Die meisten Charttechniker seien aber nicht davon überzeugt, dass es sich um eine nachhaltige Trendwende handle. "Für den DAX bleibt es vorerst weiterhin schwierig", meine Christian Henke von der WestLB. Seit dem 11. Januar befinde sich das deutsche Aktienbarometer in einer Korrekturphase, zuletzt sei auch noch die wichtige Unterstützung bei 5.572/5.575 Punkten nach unten durchbrochen worden. "Allerdings hat die Unterstützung bei 5.480 Punkten den Bären vorerst Einhalt geboten", erkläre Henke.
Der DAX sei nach oben abgeprallt - wenngleich noch nicht nachhaltig. Schützenhilfe sei Henke zufolge auch von der steigenden 200-Tage-Durchschnittslinie gekommen, die für eine Fortsetzung der noch jungen Hausse spreche. Eine weitere und sehr stabile Unterstützung mache der technische
Analyst bei 5.300 Zählern aus. Aufwärts gehen werde es aber erst oberhalb der Jahreshöchststände bei 6.050 Zählern: "In diesem Fall besteht Potenzial bis in den Bereich bei 6.185/6.240 Punkten."
Auch Andreas Klähn von der SEB zeige sich trotz des jüngsten Kursanstiegs nicht unbedingt optimistisch. Nachdem der DAX die Unterstützungszone von 5.467/5.433 Punkten verteidige und somit die 200-Tage-Linie nicht unterschritten habe, sei derzeit zwar eine Erholung im Gange, erläutere der Charttechniker. Im besten Fall reiche diese auf Wochensicht bis 5.700/5.750 Punkte.

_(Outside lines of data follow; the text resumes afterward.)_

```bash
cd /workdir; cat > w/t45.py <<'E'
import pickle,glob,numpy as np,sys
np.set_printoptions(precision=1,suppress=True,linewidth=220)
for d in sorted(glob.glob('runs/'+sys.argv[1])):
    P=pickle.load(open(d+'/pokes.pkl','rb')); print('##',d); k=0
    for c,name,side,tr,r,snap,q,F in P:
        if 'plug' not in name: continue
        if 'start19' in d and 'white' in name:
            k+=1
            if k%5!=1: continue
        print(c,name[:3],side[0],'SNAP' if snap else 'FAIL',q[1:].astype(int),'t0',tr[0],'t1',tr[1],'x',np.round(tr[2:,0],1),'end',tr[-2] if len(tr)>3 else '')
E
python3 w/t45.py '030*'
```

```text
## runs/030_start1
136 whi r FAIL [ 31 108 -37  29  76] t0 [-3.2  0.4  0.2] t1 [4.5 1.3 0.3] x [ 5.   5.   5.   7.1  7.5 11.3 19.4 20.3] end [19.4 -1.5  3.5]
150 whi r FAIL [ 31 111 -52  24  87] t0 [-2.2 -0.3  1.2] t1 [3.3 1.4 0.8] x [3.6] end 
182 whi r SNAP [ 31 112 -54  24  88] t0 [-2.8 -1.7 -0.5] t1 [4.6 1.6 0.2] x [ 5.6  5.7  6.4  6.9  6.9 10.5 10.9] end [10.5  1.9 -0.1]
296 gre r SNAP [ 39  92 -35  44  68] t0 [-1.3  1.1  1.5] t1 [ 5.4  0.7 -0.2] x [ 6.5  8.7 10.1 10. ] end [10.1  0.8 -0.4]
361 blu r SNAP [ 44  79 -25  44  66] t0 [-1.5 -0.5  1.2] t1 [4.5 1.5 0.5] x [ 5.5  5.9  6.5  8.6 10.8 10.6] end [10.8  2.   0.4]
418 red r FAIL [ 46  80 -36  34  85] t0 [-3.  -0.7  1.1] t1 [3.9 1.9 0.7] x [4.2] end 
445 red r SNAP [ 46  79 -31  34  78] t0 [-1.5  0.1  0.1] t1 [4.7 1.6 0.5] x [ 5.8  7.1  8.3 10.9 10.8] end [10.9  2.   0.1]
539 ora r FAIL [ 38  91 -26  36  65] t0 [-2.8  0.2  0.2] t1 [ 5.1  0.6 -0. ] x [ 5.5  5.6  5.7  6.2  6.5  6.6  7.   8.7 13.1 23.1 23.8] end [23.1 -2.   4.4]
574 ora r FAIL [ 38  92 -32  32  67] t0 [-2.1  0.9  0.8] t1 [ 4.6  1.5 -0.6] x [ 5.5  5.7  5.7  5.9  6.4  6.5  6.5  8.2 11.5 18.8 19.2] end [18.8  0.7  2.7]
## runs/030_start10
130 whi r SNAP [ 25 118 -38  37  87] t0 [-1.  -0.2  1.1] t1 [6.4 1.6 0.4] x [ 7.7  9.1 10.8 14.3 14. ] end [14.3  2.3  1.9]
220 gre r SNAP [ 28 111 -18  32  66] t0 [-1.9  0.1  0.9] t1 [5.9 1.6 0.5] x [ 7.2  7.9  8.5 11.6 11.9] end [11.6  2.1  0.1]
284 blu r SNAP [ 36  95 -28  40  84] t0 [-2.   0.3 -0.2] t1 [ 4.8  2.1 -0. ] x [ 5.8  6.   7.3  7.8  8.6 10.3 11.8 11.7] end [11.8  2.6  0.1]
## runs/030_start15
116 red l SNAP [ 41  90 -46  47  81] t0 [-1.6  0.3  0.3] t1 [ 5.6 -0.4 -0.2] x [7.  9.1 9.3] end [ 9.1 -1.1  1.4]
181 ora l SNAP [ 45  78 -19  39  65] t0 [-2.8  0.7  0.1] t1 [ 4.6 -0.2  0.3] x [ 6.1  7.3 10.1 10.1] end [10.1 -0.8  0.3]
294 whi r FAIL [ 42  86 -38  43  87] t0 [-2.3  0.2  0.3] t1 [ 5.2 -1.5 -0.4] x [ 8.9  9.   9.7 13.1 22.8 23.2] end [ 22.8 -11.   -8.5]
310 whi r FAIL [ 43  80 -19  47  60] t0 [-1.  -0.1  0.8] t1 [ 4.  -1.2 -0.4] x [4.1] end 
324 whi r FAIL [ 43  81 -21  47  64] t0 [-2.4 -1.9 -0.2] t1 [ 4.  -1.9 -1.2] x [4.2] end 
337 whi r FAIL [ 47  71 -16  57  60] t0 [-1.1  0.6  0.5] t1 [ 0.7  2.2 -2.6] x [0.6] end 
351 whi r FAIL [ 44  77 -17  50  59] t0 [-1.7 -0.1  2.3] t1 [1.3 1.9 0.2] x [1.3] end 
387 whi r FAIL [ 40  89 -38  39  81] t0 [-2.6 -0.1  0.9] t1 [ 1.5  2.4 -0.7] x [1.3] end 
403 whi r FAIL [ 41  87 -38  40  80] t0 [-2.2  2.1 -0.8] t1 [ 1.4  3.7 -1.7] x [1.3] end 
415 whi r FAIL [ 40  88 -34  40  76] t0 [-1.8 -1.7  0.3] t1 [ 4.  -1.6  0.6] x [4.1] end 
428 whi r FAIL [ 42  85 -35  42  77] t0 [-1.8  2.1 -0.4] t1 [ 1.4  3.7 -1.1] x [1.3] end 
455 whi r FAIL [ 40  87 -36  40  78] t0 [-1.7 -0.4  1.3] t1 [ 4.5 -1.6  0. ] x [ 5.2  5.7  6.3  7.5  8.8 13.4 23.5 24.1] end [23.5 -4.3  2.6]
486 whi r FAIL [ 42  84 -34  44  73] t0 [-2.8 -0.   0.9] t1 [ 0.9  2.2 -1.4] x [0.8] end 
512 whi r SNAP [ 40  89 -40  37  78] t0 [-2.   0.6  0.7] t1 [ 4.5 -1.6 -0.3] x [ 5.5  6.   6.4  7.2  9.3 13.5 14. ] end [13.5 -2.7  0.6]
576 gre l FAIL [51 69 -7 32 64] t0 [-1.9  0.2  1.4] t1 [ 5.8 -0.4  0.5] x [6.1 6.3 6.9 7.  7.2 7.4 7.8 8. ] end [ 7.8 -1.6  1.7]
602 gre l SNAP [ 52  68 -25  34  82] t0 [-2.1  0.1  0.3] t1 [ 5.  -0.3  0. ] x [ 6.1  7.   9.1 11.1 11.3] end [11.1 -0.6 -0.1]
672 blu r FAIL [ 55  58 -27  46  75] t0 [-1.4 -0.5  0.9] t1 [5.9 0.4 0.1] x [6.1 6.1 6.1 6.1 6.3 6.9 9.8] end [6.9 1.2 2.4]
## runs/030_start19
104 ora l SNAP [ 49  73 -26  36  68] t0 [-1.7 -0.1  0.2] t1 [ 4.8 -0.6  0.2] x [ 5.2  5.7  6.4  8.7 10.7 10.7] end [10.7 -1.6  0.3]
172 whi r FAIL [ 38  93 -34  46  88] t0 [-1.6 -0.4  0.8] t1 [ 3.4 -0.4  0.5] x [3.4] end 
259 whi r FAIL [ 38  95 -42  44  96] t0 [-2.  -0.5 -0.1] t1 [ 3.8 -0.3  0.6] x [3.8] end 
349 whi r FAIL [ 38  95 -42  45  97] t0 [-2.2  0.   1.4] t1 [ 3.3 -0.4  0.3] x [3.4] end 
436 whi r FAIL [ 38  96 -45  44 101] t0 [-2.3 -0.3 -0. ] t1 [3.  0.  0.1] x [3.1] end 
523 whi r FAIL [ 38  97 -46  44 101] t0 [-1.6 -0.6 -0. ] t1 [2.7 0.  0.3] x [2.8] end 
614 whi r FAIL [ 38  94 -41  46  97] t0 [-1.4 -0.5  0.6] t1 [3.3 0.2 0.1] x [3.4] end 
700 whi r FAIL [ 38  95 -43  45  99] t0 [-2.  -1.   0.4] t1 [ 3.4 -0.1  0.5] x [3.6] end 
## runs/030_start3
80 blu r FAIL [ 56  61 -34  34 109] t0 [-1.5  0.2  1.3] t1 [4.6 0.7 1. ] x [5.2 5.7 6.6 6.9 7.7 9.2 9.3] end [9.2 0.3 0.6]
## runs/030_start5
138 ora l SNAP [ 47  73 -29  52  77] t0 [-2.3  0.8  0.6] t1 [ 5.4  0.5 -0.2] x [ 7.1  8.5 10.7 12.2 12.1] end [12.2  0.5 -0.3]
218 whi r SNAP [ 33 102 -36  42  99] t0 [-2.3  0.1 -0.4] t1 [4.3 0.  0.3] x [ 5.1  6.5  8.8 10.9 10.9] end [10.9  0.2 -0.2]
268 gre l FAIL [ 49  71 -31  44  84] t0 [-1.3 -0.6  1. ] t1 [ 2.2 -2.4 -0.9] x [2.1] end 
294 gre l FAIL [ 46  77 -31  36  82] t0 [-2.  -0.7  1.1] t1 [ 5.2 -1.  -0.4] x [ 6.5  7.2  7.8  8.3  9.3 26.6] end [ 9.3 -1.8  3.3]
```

"Allerdings hat sich die technische Gesamtsituation nach dem Durchbruch unter 5.554 Punkte nochmals verschlechtert", beschreibe Klähn die Lage. Ob die Erholung nun bis 5.700/5.750 Punkte reiche oder bereits bei 5.554/5.576 ende, sei ihm zufolge noch nicht ausgemacht. "Eines bleibt festzuhalten: Eine Trendwende ist die jüngste Aufwärts-Gegenbewegung noch nicht", resümiere Klähn. Das Risiko eines weiteren Rückfalls bis 5.300 Punkte bestehe nach wie vor.
Etwas hoffnungsvoller gebe sich Rainer Sartoris von HSBC Trinkaus & Burkhardt. "Beim DAX mehren sich derzeit die Anzeichen für eine kurzfristige Stabilisierung", erläutere der technische Analyst. Als Basis hierfür diene der Bereich bei rund 5.435 Punkten. In dieser Zone würden Sartoris zufolge die letzten Schwächephasen des Aktienbarometers auslaufen. Um nachhaltiges Aufwärtspotential zu generieren, müsse nun das Tief vom 28. Januar bei 5.540 Punkten überwunden werden. Gelinge das, ergebe sich nachhaltiges Aufwärtspotenzial bis in den Bereich der Hochpunkte vom 28. Januar bzw. 3. Februar bei 5.719/5.733 Punkten. In dieser Region verlaufe für Sartoris zudem der seit dem Jahreshoch bei 6.094 Punkten existierende Abwärtstrend.
Satoris sehe aber noch weitere ermutigende Zeichen: "Die Stabilisierungsansätze bei den Oszillatoren auf Tagesbasis lassen ebenfalls auf eine Erholung hoffen", meine der Analyst. Allerdings sei er auch von einer Sache überzeugt: Das Szenario einer Stabilisierung wäre bei einem Abgleiten unter die Marken bei rund 5.435 Punkten bzw. die 200-Tages-Glättungs-Linie, aktuell bei 5.414 Zählern, zu den Akten zu legen.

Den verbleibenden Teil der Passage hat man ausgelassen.